What’s going to call attention to this? The same thing Jesus did 23 times in the gospels. We’re going to fix a broken body in the name of Jesus Christ of Nazareth, that place that you despise, this Christ who you crucified. Which, by the way, is the message that he’s going to preach. Do you want to talk about how offensive the message is? Hey, “the Righteous and Holy One,” I’m just quoting from next week now, “the Righteous and Holy One, you’d rather have Barabbas, a criminal released to you. You killed the Author of Life.” I mean, that’s rough. He calls them sinners and then he says this: “Repent, repent, that your sins can be blotted out, that the times of restoration and restoring of this world can come.” That God, this heaven that has received this Christ, he can be dispatched again to start the renewal of all things. That’s what we’re waiting for. I can’t wait for that. I need to get you ready for that.


Do you see that that’s the priority always? When Jesus had a paralytic brought to him, he looked at him, saw the faith that he had that Jesus was the answer. Clearly, he had a short-term focus on what that was. But Jesus had a long-term focus and he looked at the guy and he said, “Your sins are forgiven.” And everyone began to grumble. They didn’t like it because the Pharisees said, well, that’s blasphemy. “Who can forgive sins but God alone.” But he knew that they were sitting there going, what are you doing? And he said, “Well, you tell me this,” he asks a rhetorical question, “which is harder for me to say, ‘Take up your mat and walk’ or ‘Your sins are forgiven.'” Which one’s harder?


Now, the answer should be clear and it’s not only harder, it’s way more important. Right? Which one is harder and which one, let’s just say it, is more important? Is it more important for this guy who can’t walk to be able to walk around and get a job? Well, that would be nice. It would be certainly worth praising God for. But you know what really matters and heaven erupts in rejoicing over? One sinner who repents. Here was a repentant man who looked at Christ as the answer and Jesus said, “your sins are forgiven.” And he said, “Just so that you know that the Son of Man has authority on earth to forgive sins. I’ll tell him. Great. Watch now: ‘Get up and walk.’ And the man got up and walked.” The point is that it really doesn’t matter. What really, really matters is the fact that you will be qualified to inherit a kingdom and a glorified body which will never be paralyzed. That’s what matters. This doesn’t preach well on the elite coasts of our country. I get it. It doesn’t preach well, but it’s the truth. Do you want to find a church that’s going to tell you it’s all about the here and now? You can find plenty of those. But you know what? All they’ll do is disappoint you because in the end you’ll find out that all the stuff that we invest in, that we’re just hoping God will put a nice little gloss and a little turbocharged fuel on my dreams so I can have my next vacation or my next house or my next, you know, gadget or the next furniture or my next makeover or whatever it is that we long for, that we think is going to bring us meaning and purpose, all of it’s going to be gone.

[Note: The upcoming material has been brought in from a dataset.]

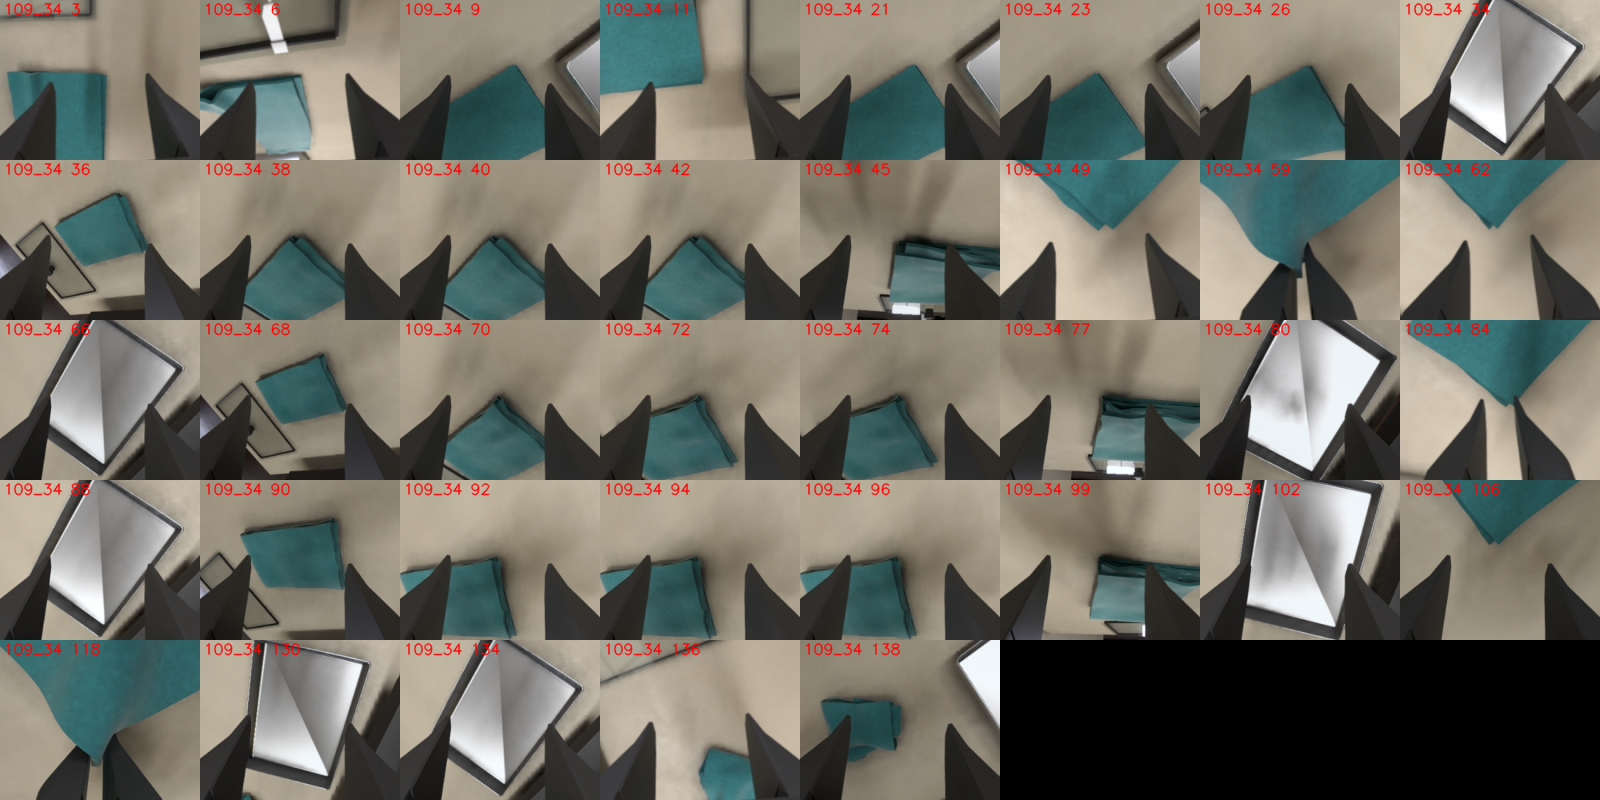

The Bible says where your treasure is your heart will be also. You’ve got two choices as to where to put that treasure. Are you going to have stuff? You’re going to have stuff. We’re not talking about stuff. You can have stuff. The question is, where is your treasure? And so we look, as so many preachers and I think they poorly preach it. I’m not trying to be elitist and I’m not trying to be condescending and I’m not trying to be a hyper critic. I’m just saying they preach this all wrong because they see a guy getting healed and they say to people like my daughter, “Oh, wouldn’t it be great? Maybe you just need to trust God more. Maybe you’ll get up and walk.”


Everyone who promises that has legs that will be broken and not walk and be put in a grave. What they need is what my daughter needs is what you need and that is we need a new resurrected re-manufactured body that Christ has promised to those whose names are written Lamb’s Book of Life.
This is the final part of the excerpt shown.